'Grassroots' candidate Cruz posts $14.2 million fundraising haul
Republican Ted Cruz says he's raised $14.2 million since announcing his presidential campaign in late March, positioning himself as a formidable fundraiser in what's becoming a crowded field for the GOP nomination.
When combined with previously disclosed contributions to super PACs promoting his candidacy, supporters have contributed more than $51 million to help him secure the Republican nomination, his campaign said Sunday.
Official numbers based on Federal Election Commission filings as of June 30 won't be released until later this month, which makes direct comparisons to other Republican candidates impossible. But Democrat Hillary Clinton's campaign has said it raised a record $45 million during a similar three-month period.
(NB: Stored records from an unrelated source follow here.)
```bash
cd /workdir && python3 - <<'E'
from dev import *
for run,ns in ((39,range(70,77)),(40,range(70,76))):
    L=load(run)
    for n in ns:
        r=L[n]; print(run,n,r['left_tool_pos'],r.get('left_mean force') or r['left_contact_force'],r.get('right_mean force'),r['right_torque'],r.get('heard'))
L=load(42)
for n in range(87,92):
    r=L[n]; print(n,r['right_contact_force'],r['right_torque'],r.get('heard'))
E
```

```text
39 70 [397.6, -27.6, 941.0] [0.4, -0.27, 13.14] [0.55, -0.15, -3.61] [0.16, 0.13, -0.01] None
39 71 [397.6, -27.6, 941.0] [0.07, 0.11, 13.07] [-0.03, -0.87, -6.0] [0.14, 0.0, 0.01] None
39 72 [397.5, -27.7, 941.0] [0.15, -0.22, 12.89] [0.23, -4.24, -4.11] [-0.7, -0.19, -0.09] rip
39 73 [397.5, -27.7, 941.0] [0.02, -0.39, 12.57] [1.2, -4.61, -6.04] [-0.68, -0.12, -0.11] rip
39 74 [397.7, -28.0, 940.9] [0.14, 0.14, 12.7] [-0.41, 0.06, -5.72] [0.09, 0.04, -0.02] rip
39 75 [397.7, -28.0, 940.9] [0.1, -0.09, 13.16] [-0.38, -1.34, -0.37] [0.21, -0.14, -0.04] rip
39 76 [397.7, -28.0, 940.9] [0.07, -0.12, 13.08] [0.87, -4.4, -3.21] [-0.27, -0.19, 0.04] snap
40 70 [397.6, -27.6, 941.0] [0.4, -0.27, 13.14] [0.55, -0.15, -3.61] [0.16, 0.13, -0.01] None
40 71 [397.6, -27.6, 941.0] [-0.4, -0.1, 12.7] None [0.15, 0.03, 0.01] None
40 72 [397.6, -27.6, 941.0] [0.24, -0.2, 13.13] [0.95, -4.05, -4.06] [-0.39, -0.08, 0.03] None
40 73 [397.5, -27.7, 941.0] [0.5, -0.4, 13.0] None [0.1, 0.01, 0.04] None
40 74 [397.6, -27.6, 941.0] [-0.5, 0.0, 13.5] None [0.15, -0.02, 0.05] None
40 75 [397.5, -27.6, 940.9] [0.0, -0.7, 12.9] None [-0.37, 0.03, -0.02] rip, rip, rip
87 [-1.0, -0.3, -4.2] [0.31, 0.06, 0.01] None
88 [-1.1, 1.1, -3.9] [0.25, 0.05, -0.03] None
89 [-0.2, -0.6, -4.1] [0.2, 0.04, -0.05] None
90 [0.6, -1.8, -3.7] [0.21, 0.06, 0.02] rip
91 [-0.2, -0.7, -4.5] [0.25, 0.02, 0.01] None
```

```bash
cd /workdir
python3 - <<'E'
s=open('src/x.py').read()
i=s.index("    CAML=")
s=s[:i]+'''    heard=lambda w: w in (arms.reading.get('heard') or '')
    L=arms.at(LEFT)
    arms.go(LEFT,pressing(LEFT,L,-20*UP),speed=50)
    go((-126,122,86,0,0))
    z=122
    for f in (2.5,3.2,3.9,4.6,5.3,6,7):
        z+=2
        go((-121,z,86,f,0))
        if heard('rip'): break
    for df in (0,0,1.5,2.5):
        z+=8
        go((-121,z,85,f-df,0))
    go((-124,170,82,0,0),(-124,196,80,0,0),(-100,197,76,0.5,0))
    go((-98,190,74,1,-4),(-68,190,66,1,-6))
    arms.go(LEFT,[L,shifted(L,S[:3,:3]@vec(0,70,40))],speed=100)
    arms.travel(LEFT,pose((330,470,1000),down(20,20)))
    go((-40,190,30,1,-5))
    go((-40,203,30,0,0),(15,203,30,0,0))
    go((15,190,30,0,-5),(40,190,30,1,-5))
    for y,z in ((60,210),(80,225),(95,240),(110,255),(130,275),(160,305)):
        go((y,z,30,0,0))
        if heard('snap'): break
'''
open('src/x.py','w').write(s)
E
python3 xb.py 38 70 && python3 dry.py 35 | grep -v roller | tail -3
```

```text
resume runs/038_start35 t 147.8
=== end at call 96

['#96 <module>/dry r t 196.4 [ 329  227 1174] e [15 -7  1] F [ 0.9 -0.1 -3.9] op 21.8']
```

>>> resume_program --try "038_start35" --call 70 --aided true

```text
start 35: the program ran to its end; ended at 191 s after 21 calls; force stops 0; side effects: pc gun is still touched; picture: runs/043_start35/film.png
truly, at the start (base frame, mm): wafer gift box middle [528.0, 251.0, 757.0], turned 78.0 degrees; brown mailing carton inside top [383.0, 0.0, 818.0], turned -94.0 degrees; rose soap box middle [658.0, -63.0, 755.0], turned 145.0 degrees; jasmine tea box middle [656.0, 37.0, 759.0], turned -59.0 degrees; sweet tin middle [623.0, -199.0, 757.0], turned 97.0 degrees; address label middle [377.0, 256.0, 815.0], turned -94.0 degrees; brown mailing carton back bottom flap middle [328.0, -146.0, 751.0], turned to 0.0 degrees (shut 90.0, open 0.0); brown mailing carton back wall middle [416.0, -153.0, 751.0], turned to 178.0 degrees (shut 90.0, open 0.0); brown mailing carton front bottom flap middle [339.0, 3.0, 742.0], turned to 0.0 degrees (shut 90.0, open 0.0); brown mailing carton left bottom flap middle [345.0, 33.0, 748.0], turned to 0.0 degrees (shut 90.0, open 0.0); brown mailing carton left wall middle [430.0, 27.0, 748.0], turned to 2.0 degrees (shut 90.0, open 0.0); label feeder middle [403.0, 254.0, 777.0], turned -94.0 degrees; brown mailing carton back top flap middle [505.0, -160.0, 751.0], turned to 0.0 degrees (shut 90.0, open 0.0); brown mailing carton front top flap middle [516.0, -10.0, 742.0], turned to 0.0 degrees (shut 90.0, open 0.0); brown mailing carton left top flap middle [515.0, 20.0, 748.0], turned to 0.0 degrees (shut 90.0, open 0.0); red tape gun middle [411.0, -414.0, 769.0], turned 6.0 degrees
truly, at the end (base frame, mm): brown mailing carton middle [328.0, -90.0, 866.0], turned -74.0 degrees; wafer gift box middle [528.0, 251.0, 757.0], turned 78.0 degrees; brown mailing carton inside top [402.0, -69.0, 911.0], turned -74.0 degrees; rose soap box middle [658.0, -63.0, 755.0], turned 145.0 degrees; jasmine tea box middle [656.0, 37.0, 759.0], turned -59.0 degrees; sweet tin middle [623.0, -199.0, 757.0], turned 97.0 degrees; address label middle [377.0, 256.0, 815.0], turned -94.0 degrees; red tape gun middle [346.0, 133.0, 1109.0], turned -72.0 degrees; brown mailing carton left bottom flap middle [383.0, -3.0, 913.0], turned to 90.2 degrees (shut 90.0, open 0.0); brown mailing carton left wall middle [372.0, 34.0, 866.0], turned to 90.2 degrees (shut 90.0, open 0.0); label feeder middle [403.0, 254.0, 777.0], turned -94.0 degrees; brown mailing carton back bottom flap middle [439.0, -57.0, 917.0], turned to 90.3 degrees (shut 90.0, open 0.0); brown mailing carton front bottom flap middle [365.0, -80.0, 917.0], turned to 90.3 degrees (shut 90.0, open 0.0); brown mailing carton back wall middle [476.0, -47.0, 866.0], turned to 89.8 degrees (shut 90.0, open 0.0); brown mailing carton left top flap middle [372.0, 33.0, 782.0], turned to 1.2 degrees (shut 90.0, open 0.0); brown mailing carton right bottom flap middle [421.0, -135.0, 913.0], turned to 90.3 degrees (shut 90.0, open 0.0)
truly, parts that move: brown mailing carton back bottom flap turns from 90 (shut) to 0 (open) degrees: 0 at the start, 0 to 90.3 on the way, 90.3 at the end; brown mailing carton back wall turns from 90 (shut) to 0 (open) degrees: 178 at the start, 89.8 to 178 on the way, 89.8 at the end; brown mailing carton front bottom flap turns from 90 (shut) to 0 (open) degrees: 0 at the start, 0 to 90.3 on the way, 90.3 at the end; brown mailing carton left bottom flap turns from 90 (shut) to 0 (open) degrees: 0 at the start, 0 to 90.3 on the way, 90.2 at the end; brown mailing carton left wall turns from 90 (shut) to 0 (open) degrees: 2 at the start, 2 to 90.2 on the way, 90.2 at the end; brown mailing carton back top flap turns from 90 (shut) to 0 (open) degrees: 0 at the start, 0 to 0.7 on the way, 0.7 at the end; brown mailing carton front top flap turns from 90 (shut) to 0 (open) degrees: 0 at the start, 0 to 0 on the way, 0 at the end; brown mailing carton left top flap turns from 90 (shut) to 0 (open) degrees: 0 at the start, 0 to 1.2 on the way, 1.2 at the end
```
The Cruz campaign boasted "eye-popping fundraising haul" even as he tries to downplay his reliance on big donors.
"The Washington money isn't with us," he told Paste BN's Capital Download recently. "It comes from courageous conservatives all over the country."
And on NBC's Meet the Press Sunday, the 44-year-old freshman senator from Texas said his underdog campaign was possible only because he was rejected for a job in the George W. Bush White House.
"Here's a simple reality. If you run a grassroots campaign -- our campaign for the Senate, we were opposed by all of the money, all of the donors, all of the establishment. It came from the people. It came from young people and Hispanics and Republican women. It came from hundreds of VFW halls and Dennys' and IHOPs."
The campaign said it had more than 175,000 contributions from 120,000 individual donors, giving Cruz an average contribution of about $81.